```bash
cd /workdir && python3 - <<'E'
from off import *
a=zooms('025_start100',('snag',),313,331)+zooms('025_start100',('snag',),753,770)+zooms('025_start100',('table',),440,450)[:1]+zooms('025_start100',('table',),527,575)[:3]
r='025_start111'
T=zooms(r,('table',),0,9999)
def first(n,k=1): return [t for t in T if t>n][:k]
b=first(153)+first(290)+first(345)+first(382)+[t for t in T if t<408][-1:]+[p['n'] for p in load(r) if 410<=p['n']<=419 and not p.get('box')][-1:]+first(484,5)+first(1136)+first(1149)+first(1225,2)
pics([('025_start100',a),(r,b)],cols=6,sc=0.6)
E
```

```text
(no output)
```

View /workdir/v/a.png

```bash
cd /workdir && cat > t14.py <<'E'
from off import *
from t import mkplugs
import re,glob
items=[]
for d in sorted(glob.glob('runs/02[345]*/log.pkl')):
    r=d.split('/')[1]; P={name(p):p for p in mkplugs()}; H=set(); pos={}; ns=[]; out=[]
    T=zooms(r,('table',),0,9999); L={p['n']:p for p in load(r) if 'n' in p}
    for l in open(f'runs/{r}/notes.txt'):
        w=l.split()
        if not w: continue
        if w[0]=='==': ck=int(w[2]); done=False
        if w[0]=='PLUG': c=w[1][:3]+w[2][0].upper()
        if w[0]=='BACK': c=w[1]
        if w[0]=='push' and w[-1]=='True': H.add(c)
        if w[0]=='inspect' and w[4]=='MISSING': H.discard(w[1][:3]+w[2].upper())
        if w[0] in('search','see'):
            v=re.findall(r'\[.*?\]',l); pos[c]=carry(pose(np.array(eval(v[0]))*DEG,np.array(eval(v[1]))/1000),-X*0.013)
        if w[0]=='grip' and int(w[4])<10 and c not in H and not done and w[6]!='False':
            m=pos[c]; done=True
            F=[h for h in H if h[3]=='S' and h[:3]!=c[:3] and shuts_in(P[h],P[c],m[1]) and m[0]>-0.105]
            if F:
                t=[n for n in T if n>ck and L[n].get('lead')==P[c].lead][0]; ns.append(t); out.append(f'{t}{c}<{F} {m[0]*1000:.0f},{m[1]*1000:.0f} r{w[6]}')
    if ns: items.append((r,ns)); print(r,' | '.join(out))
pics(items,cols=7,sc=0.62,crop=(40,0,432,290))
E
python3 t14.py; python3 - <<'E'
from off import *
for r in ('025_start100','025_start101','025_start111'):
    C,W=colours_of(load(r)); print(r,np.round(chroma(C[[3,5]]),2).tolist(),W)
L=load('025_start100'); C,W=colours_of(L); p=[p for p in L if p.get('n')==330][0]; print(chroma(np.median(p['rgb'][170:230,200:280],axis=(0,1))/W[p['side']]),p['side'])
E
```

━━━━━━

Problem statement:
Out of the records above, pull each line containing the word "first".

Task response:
def first(n,k=1): return [t for t in T if t>n][:k]
b=first(153)+first(290)+first(345)+first(382)+[t for t in T if t<408][-1:]+[p['n'] for p in load(r) if 410<=p['n']<=419 and not p.get('box')][-1:]+first(484,5)+first(1136)+first(1149)+first(1225,2)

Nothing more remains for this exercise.